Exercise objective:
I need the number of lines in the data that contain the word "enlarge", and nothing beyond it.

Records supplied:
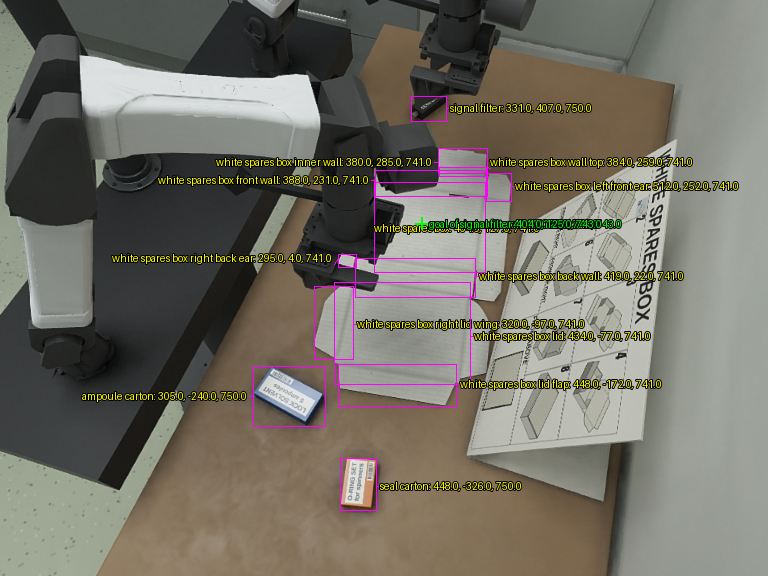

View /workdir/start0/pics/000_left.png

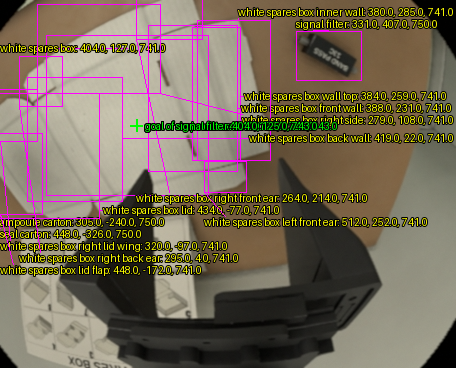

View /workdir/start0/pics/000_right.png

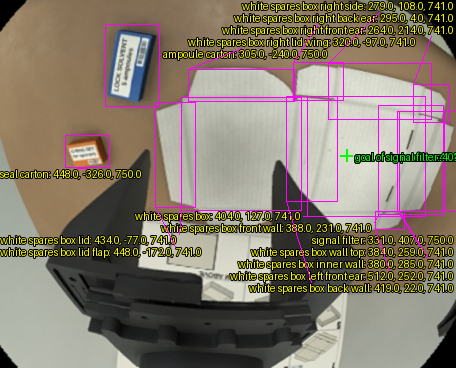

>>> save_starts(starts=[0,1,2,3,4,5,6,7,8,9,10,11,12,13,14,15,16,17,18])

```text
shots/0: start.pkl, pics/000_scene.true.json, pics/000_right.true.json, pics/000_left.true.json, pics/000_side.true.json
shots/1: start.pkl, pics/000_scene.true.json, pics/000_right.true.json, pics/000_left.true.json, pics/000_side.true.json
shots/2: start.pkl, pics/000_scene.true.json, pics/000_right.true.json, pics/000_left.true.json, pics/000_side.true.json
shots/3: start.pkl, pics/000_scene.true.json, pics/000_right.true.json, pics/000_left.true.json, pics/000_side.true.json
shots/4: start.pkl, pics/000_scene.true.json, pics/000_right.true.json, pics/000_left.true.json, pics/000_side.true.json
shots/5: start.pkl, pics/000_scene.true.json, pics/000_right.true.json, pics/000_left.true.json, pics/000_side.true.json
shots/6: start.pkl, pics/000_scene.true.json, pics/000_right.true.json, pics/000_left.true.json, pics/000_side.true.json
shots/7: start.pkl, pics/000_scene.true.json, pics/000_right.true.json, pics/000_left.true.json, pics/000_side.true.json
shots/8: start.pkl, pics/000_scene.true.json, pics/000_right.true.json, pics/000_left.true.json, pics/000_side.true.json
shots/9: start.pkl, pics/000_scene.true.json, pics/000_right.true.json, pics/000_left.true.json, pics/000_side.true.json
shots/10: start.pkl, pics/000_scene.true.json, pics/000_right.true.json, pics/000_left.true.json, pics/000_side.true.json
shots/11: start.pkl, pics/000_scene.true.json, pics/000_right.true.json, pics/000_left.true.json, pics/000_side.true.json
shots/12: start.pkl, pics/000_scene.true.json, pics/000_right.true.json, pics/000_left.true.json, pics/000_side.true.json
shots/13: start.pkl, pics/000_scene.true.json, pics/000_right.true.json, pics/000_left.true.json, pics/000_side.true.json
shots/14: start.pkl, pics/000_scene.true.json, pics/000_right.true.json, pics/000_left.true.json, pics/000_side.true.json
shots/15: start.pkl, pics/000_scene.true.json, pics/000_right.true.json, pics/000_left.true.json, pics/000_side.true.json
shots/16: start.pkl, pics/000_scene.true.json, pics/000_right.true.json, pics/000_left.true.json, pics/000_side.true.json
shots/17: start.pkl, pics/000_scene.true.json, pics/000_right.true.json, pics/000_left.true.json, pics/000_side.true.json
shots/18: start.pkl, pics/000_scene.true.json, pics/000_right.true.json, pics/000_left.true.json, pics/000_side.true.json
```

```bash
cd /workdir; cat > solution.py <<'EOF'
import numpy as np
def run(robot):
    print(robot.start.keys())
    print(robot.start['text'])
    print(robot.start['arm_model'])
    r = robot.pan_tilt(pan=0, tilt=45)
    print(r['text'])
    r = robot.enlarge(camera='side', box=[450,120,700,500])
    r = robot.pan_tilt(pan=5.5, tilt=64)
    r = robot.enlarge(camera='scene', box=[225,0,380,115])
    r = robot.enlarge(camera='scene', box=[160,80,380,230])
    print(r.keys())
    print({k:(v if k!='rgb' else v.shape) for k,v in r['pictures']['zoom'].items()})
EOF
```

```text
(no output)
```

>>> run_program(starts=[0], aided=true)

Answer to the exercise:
3